Figure 1. Schematic of the autonomic nervous system effect on male reproductive function. The red box indicates the main autonomic-related higher neural centers and some functional linkages involved in male reproductive function. The green box represents neural pathways of the autonomic nervous system regulating erectile and ejaculatory functions. The blue box highlights neuroendocrine pathways of the hypothalamus–pituitary–gonadal axis regulating male reproductive activity.

2.2. Hypothalamic–pituitary–gonadal axis related disorders and male infertility

The hypothalamus, as one of the higher centers of the autonomic nervous system, exerts its regulatory functions on male reproductive function partially through neural innervation pathways. More crucially, it operates through neuroendocrine mechanisms. Male reproductive function results from the fine-tuning of several hormones involved in sexual function and spermatogenesis. For this reason, the hypothalamus, pituitary, and testes act in concert, and they are often described collectively as the hypothalamic–pituitary–gonadal (HPG) axis. After puberty, the hypothalamic neurons pulsatilely release gonadotropin-releasing hormone (GnRH), which stimulates cells in the anterior pituitary to produce luteinizing hormone (LH) and follicle-stimulating hormone (FSH). In men, the primary function of FSH is to induce Sertoli cells to produce paracrine growth factors and other elements that support spermatogenesis (12). Concurrently, LH stimulates Leydig cells to produce testosterone, which in turn, through the Sertoli cells, supports spermatogenesis. With age, there is a gradual impairment of the HPG axis, leading to a decline in testosterone levels. This decline, known as age-related male hypogonadism, can result in decreased sperm production, reduced sperm quality, and impaired fertility. Additionally, changes in hormonal levels can contribute to erectile dysfunction, further affecting reproductive ability. Despite these age-related changes in the HPG axis, endocrine functions are generally sufficient to maintain fertility in elderly men. However, understanding the impact of age-related changes on the HPG axis can help identify potential interventions to maintain and improve male reproductive health (13).
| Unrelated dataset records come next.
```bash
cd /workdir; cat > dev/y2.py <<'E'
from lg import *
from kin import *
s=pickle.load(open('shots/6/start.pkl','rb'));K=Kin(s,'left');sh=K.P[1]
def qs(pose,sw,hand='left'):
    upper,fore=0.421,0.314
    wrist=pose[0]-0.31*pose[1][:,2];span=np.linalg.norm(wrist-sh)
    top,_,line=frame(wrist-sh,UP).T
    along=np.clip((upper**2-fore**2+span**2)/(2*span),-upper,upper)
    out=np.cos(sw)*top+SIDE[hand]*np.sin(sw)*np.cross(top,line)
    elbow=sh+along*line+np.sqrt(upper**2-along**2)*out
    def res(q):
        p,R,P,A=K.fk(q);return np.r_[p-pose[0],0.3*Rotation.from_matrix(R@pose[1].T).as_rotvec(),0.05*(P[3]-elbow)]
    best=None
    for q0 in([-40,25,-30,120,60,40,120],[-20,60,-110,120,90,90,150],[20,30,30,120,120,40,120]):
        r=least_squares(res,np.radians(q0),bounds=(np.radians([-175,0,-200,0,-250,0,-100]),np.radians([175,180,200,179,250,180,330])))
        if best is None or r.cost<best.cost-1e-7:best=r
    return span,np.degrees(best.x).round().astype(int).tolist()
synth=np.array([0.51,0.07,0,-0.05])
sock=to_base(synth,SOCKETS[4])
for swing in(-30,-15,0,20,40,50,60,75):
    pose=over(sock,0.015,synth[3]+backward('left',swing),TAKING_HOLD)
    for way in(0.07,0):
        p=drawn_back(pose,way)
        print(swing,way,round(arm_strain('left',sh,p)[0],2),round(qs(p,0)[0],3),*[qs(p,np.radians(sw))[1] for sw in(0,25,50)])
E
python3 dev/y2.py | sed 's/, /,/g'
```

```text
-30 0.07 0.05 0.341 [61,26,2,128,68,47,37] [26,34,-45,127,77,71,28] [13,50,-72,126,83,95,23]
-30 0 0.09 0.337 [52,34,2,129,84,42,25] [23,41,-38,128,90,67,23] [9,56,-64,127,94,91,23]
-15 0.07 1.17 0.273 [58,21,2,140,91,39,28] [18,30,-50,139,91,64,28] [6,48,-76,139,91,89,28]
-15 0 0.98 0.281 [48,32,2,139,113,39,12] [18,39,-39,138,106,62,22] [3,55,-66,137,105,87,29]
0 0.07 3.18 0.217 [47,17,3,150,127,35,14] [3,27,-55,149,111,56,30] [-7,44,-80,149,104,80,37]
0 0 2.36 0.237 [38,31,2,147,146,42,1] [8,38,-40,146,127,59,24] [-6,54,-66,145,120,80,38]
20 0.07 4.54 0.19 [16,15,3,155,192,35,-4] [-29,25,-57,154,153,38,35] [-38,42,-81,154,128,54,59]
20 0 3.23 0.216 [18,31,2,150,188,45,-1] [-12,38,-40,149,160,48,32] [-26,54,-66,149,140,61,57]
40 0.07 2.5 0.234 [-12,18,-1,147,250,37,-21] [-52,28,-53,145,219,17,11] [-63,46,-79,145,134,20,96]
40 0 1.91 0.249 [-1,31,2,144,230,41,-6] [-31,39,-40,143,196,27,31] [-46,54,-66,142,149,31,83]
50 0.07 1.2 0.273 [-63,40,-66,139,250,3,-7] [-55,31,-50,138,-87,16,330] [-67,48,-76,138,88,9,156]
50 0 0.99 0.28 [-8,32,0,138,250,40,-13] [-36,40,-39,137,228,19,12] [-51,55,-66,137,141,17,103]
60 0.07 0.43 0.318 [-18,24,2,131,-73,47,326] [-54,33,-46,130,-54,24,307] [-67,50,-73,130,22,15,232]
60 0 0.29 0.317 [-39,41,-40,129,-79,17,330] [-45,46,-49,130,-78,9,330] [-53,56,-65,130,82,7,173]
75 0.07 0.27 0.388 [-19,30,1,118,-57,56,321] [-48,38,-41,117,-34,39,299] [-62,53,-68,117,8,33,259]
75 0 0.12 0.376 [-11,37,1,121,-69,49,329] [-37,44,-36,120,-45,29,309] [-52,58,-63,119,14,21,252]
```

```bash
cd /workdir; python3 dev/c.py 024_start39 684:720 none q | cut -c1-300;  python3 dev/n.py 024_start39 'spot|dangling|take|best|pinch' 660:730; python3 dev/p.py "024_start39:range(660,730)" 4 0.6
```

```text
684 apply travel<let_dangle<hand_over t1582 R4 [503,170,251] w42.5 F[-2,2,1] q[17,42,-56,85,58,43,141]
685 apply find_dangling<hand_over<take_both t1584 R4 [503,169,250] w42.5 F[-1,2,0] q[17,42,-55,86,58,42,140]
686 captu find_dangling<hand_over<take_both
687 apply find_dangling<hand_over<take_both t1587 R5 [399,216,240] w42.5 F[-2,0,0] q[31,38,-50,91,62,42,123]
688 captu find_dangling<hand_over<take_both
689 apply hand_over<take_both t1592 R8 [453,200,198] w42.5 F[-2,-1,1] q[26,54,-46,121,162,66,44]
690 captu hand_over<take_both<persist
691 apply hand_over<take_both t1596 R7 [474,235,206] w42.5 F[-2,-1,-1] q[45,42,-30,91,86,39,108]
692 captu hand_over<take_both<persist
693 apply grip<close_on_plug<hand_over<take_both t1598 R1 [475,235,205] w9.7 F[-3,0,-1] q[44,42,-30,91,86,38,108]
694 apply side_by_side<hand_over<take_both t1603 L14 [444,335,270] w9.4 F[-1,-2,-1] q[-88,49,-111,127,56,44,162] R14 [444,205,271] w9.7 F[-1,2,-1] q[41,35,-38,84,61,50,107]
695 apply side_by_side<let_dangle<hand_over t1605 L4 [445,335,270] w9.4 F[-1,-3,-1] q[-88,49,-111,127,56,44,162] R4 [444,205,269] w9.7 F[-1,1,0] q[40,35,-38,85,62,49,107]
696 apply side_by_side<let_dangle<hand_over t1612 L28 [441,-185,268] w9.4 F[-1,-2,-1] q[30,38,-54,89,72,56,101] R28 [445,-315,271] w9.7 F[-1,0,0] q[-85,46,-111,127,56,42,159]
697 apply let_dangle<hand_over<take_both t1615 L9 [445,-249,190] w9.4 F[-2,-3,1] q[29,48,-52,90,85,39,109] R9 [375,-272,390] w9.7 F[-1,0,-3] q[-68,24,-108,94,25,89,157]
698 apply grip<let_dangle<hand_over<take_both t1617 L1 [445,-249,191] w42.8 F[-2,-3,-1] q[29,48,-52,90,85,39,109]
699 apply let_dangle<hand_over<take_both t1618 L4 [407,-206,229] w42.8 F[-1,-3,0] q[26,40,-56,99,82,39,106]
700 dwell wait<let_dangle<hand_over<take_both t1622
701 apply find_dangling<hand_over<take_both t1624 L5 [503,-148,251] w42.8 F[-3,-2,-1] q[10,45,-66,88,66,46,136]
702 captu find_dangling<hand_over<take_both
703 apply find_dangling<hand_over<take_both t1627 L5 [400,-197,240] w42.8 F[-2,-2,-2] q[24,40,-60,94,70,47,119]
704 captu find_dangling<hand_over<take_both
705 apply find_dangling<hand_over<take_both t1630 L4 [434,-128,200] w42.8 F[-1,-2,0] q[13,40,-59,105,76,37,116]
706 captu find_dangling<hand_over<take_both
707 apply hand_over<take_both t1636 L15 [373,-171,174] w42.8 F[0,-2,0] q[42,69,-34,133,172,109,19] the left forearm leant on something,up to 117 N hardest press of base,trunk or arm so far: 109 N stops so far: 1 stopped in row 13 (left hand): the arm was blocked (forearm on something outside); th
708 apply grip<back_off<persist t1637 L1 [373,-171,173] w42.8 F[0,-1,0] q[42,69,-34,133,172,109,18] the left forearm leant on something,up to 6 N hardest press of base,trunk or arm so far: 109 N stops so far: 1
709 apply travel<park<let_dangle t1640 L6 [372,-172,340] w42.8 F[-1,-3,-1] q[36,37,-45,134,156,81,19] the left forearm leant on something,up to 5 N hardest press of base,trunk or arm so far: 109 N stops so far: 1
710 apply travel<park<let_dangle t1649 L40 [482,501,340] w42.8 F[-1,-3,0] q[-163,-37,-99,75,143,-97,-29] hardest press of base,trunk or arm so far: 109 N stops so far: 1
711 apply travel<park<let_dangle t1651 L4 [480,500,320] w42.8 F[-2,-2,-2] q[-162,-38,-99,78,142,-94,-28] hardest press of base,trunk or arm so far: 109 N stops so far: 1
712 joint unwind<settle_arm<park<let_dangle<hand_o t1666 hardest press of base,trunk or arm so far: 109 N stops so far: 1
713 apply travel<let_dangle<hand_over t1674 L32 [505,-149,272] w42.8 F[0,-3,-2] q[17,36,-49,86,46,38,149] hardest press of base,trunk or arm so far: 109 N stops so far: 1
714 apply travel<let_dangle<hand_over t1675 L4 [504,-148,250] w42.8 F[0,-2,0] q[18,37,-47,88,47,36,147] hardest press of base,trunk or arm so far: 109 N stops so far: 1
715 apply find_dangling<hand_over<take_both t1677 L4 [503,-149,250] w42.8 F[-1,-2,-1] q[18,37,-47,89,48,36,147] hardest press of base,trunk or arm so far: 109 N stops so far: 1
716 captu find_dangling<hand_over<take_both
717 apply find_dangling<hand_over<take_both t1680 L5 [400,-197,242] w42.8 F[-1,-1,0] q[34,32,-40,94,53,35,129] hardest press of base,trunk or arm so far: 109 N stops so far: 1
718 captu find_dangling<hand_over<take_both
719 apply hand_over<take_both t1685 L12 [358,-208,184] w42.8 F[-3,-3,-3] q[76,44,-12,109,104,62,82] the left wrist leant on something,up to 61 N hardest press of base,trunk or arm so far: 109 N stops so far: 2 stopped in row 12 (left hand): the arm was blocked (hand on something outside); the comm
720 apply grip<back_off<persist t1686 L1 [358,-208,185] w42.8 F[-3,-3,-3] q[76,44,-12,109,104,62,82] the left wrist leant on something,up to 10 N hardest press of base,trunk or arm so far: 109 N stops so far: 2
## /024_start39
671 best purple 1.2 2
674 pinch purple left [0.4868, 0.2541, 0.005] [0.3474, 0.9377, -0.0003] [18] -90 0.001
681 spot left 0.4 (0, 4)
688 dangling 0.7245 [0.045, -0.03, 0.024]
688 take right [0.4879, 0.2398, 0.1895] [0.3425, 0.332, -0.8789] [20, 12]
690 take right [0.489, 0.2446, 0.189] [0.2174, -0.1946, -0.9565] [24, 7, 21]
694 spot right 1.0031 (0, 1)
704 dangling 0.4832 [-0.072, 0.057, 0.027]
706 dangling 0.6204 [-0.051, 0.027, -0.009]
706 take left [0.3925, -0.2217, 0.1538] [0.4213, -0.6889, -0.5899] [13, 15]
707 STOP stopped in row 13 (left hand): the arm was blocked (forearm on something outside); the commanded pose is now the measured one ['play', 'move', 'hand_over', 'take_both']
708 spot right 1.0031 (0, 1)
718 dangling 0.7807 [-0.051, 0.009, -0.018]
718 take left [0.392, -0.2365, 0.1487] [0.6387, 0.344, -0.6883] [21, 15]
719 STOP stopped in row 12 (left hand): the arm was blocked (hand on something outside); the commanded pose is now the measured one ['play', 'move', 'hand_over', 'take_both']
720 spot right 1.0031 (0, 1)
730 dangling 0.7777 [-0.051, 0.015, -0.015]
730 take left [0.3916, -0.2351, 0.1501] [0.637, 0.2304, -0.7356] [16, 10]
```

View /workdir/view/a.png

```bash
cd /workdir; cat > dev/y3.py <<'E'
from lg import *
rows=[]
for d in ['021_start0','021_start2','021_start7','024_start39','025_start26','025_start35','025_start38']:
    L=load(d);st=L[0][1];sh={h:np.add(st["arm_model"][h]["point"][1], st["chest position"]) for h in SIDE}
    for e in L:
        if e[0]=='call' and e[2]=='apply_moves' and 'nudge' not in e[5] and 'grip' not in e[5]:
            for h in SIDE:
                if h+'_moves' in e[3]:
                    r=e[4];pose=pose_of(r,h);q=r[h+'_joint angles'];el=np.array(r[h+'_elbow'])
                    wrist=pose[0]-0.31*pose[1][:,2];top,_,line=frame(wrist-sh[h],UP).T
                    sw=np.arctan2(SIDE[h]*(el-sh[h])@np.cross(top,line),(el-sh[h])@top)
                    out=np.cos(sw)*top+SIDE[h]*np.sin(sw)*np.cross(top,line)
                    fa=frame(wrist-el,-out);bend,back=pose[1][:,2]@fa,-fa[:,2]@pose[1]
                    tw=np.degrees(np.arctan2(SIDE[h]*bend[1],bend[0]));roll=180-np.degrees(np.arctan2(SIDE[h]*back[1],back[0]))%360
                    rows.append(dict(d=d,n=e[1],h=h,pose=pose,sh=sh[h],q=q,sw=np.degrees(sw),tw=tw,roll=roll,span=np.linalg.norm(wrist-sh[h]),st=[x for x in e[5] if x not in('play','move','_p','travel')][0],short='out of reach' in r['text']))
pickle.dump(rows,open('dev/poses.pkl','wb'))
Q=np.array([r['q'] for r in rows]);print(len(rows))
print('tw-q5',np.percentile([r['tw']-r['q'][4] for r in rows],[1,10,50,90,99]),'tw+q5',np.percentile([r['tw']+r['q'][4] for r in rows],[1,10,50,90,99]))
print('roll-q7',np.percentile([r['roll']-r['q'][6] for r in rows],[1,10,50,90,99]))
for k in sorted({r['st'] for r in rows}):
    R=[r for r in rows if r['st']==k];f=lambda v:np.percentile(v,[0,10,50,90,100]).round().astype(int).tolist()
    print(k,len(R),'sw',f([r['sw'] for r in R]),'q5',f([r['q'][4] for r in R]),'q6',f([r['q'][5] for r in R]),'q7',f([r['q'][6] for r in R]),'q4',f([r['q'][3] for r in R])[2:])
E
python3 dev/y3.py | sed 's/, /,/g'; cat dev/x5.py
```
While the hypothalamus and pituitary gland are instrumental in regulating sex hormones, they also undergo feedback modulation by sex steroids, such as estradiol, testosterone, and dihydrotestosterone (14) (Figure 1). The secretion of GnRH is also regulated by negative feedback mechanisms involving inhibin B (3, 15). In obese male patients, the production of inhibin B is suppressed, disrupting the feedback loop of the HPG axis. Leptin induces the infiltration of macrophages into tissues, further triggering an inflammatory response. This can potentially lead to hypothalamic inflammation, affecting the release of hormones from the hypothalamus and causing dysregulation of the HPG axis (16). In obese patients, elevated estrogen levels, resulting from the aromatization of testosterone in the peripheral adipose tissue, exert a negative feedback on the HPG axis. This results in reduced gonadal hormones, leading to hypogonadism and hyperestrogenic hypogonadism (17).

Evidence suggests that neuroendocrine signaling pathways connect the male reproductive system with central nervous system regions, such as the limbic system and the hypothalamus (Figure 1), to respond to both acute and chronic psychological stress. There appears to be a close relationship between the testes and the stress system. Chronic stress can disrupt the normal functioning of the HPG axis, leading to alterations in the secretion of hormones crucial for reproductive processes. Prolonged stress stimuli also result in an increased secretion of glucocorticoids, which directly inhibit the secretion of growth hormone. This inhibitory effect may influence the production of IGF1 in Sertoli cells, thereby impacting early spermatogenic cells and secondary spermatocytes during spermatogenesis. Chronic stress stimuli also lead to a significant increase in NO concentration in seminal plasma, subsequently resulting in decreased sperm density, forward motility rate, and seminal plasma arginine esterase activity (18).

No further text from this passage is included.